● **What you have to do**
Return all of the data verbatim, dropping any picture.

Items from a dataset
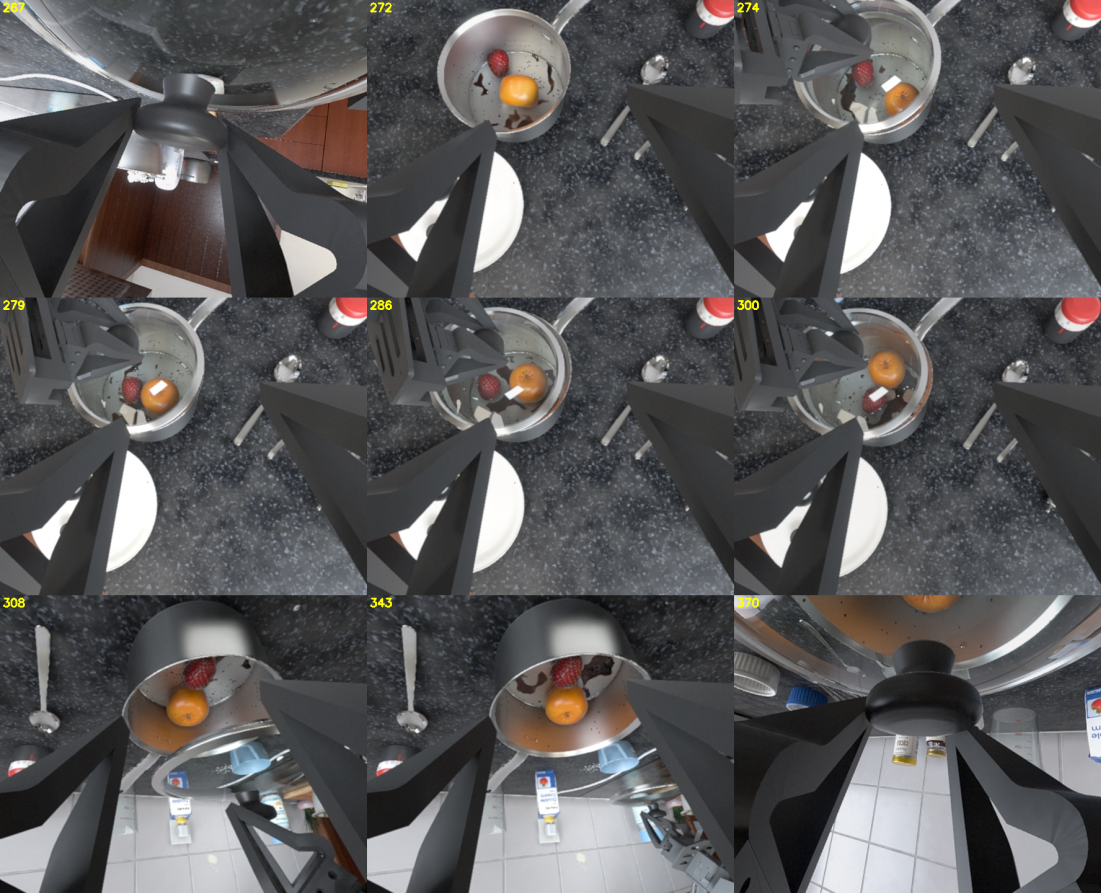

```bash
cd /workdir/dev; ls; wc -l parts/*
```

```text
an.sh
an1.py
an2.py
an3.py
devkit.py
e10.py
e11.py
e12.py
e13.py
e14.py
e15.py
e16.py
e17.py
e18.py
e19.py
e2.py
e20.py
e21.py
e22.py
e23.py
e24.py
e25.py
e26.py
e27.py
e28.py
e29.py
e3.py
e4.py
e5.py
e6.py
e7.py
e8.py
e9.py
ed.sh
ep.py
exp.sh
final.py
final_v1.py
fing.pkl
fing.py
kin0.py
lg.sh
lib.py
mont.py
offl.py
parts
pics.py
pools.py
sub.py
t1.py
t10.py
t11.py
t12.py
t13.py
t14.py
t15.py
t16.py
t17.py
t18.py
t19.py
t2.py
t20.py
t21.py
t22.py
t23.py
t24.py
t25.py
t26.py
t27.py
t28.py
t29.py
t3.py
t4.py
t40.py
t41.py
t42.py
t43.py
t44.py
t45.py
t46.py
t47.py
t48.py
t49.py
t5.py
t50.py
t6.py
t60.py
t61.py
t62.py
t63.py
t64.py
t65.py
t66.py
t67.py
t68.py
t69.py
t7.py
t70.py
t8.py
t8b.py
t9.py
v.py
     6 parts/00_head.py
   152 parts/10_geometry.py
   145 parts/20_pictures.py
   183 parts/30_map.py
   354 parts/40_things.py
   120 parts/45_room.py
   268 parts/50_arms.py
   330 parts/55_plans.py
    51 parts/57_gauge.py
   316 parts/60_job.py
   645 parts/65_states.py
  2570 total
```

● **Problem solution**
```bash
cd /workdir/dev; ls; wc -l parts/*
```

```text
an.sh
an1.py
an2.py
an3.py
devkit.py
e10.py
e11.py
e12.py
e13.py
e14.py
e15.py
e16.py
e17.py
e18.py
e19.py
e2.py
e20.py
e21.py
e22.py
e23.py
e24.py
e25.py
e26.py
e27.py
e28.py
e29.py
e3.py
e4.py
e5.py
e6.py
e7.py
e8.py
e9.py
ed.sh
ep.py
exp.sh
final.py
final_v1.py
fing.pkl
fing.py
kin0.py
lg.sh
lib.py
mont.py
offl.py
parts
pics.py
pools.py
sub.py
t1.py
t10.py
t11.py
t12.py
t13.py
t14.py
t15.py
t16.py
t17.py
t18.py
t19.py
t2.py
t20.py
t21.py
t22.py
t23.py
t24.py
t25.py
t26.py
t27.py
t28.py
t29.py
t3.py
t4.py
t40.py
t41.py
t42.py
t43.py
t44.py
t45.py
t46.py
t47.py
t48.py
t49.py
t5.py
t50.py
t6.py
t60.py
t61.py
t62.py
t63.py
t64.py
t65.py
t66.py
t67.py
t68.py
t69.py
t7.py
t70.py
t8.py
t8b.py
t9.py
v.py
     6 parts/00_head.py
   152 parts/10_geometry.py
   145 parts/20_pictures.py
   183 parts/30_map.py
   354 parts/40_things.py
   120 parts/45_room.py
   268 parts/50_arms.py
   330 parts/55_plans.py
    51 parts/57_gauge.py
   316 parts/60_job.py
   645 parts/65_states.py
  2570 total
```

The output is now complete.